We started building Klaus Kode to help our customers. They have to build their own data integrations, even though data engineering is not their skillset (and they don't have data engineers on-hand to help). Our customers often come from the world of industrial engineering and research and development.
They know their way around MATLAB and Python, but don’t have much experience with DevOps and data pipelines.
They know AI could help but not sure how to get started. That was the inspiration for Klaus Kode—to give customers a structured onramp into coding connectors with AI, with all the context engineering and resource provisioning taken care of.

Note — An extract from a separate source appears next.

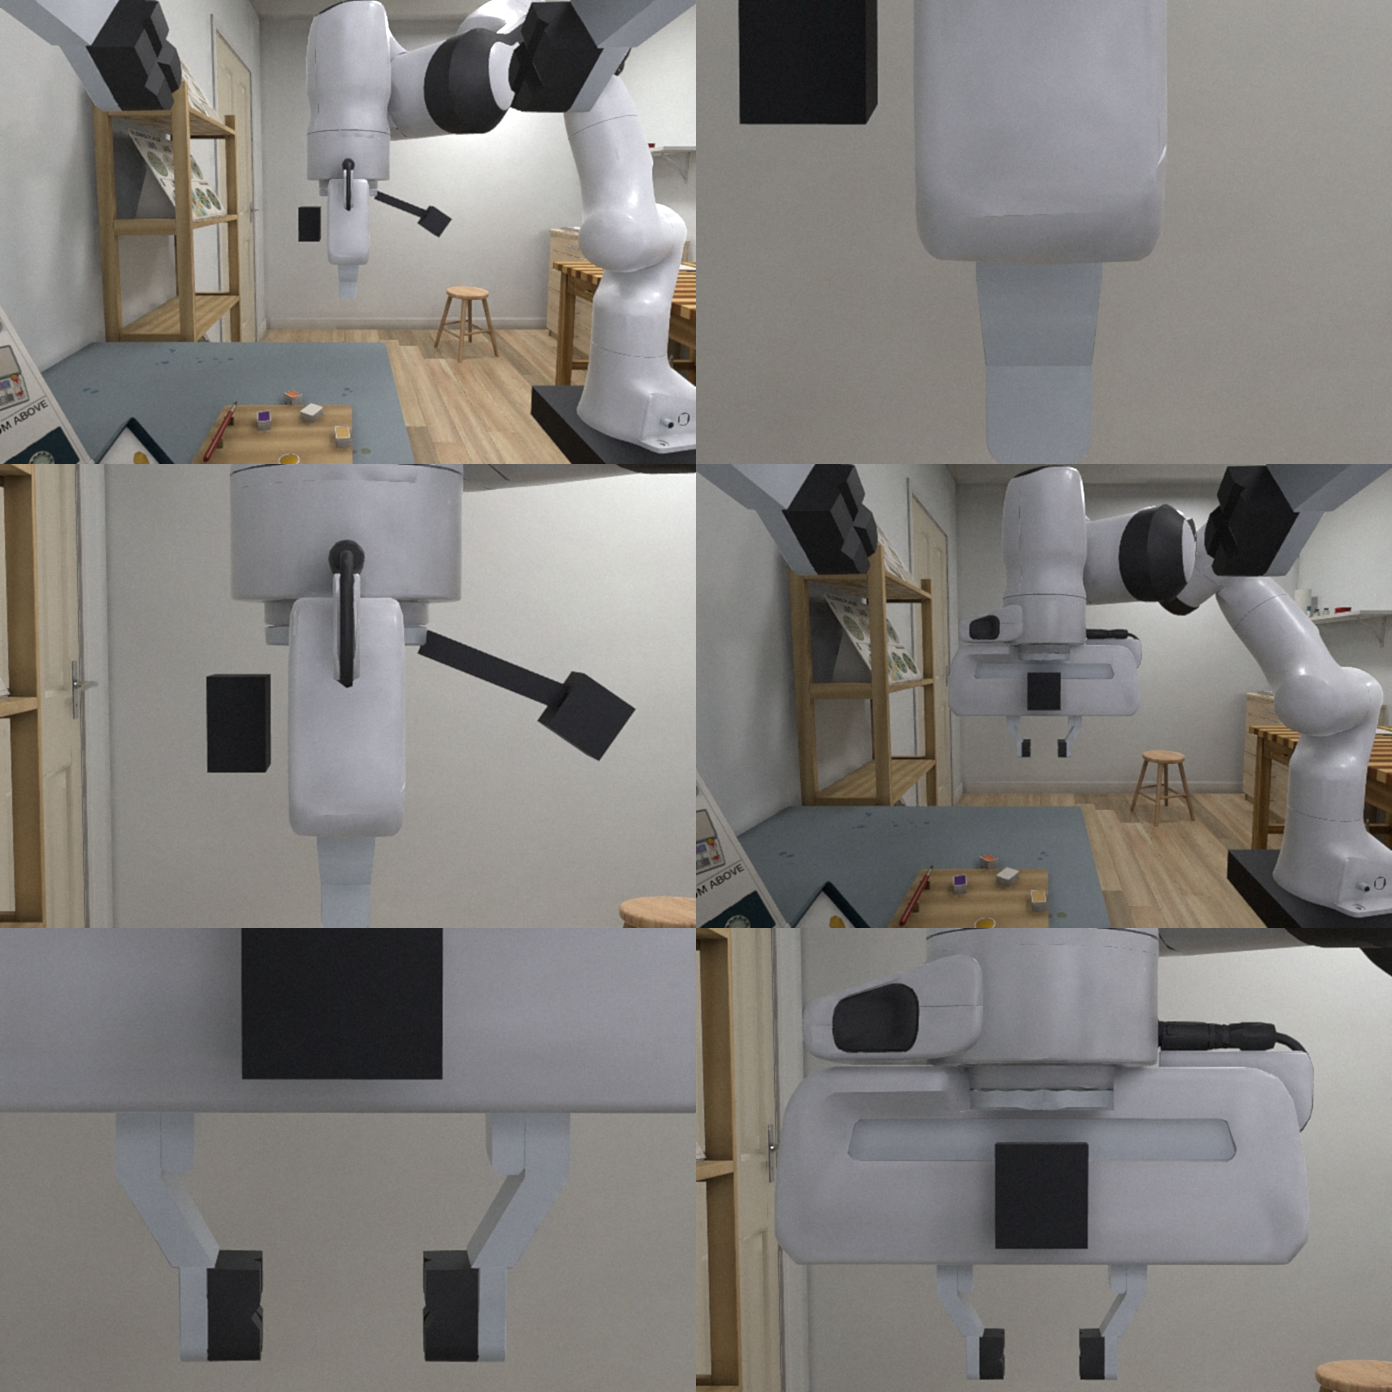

But Klaude Kode is not just for industrial engineers, it's for anyone who wants to build data integrations with the help of AI and has high volumes of data to manage.
Disclaimer
Klaus Kode is an early prototype and may contain bugs or produce incorrect results. Some features may be unstable or incomplete. Code and configurations generated by the tool should always be reviewed and tested before being used in production. While Klaus Kode is designed to speed up integration work, it is not a substitute for validation by an engineer.
The goal of this release is to gather early feedback and learn how the tool can be most useful. We expect to make significant enhancements over time, and your input will help guide that progress.